Local contract chipmaker Vanguard International Semiconductor Corp (世界先進) yesterday refuted speculation that it would acquire a plant from local memory chipmaker Winbon Electronics Corp (華邦電子) to expand capacity for future growth.
Local Chinese-language papers reported that Vanguard planned to buy an 8-inch wafer plant from Taiwan's biggest manufacturer of computer memory chips, Powerchip Semiconductor Corp (力晶半導體), last month as Vanguard has fully filled its production capacity.
"We have no comment on the media's speculation," Vanguard said in a filing to the Taiwan Stock Exchange yesterday. "We are exploring all possibilities of lifting production efficiency at low cost."
Vanguard, established in 1994, has only one 8-inch wafer plant and is buying chips from other manufacturers, including Powerchip, to meet customer demand.
The media began focusing on the company's capacity expansion plans after investors began expressing concerns that limited capacity could cap Vanguard's future growth.
In the traditionally slack first quarter, its equipment utilization rate would fall to 95 percent from 105 percent in the last quarter, Vanguard said yesterday.
Wafer shipments would decline by less than 10 percent this quarter, Vanguard said.
The company's gross margin would slide slightly to between 34 percent and 36 percent from 41 percent last quarter on falling chip prices, it said.
Vanguard is scheduled to hold a quarterly investor's conference on Monday.

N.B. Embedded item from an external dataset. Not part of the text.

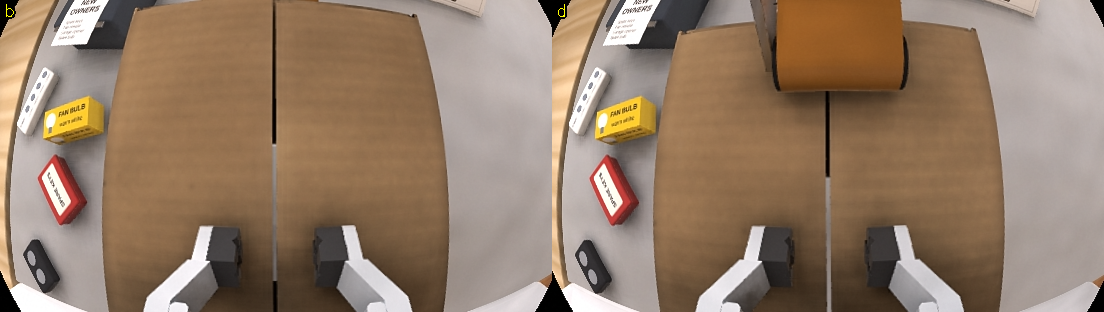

Last quarter, Vanguard's net income jumped to NT$1.08 billion (US$32.9 million), or NT$0.65 per share, its strongest quarterly earnings in the seven quarters since the third quarter of 2004. On a year-on-year basis, the quarter's earnings reflected a 37-percent increase from the previous NT$788 million, or NT$0.48 a share.
For last year, Vanguard said earnings rose to NT$3.02 billion, or NT$1.83 per share. Revenues totaled NT$12.97 billion.
Shares of Vanguard advanced 4.15 percent to NT$25.1 on the Taiwan Stock Exchange yesterday, beating the benchmark TAIEX's 1.29 percent loss.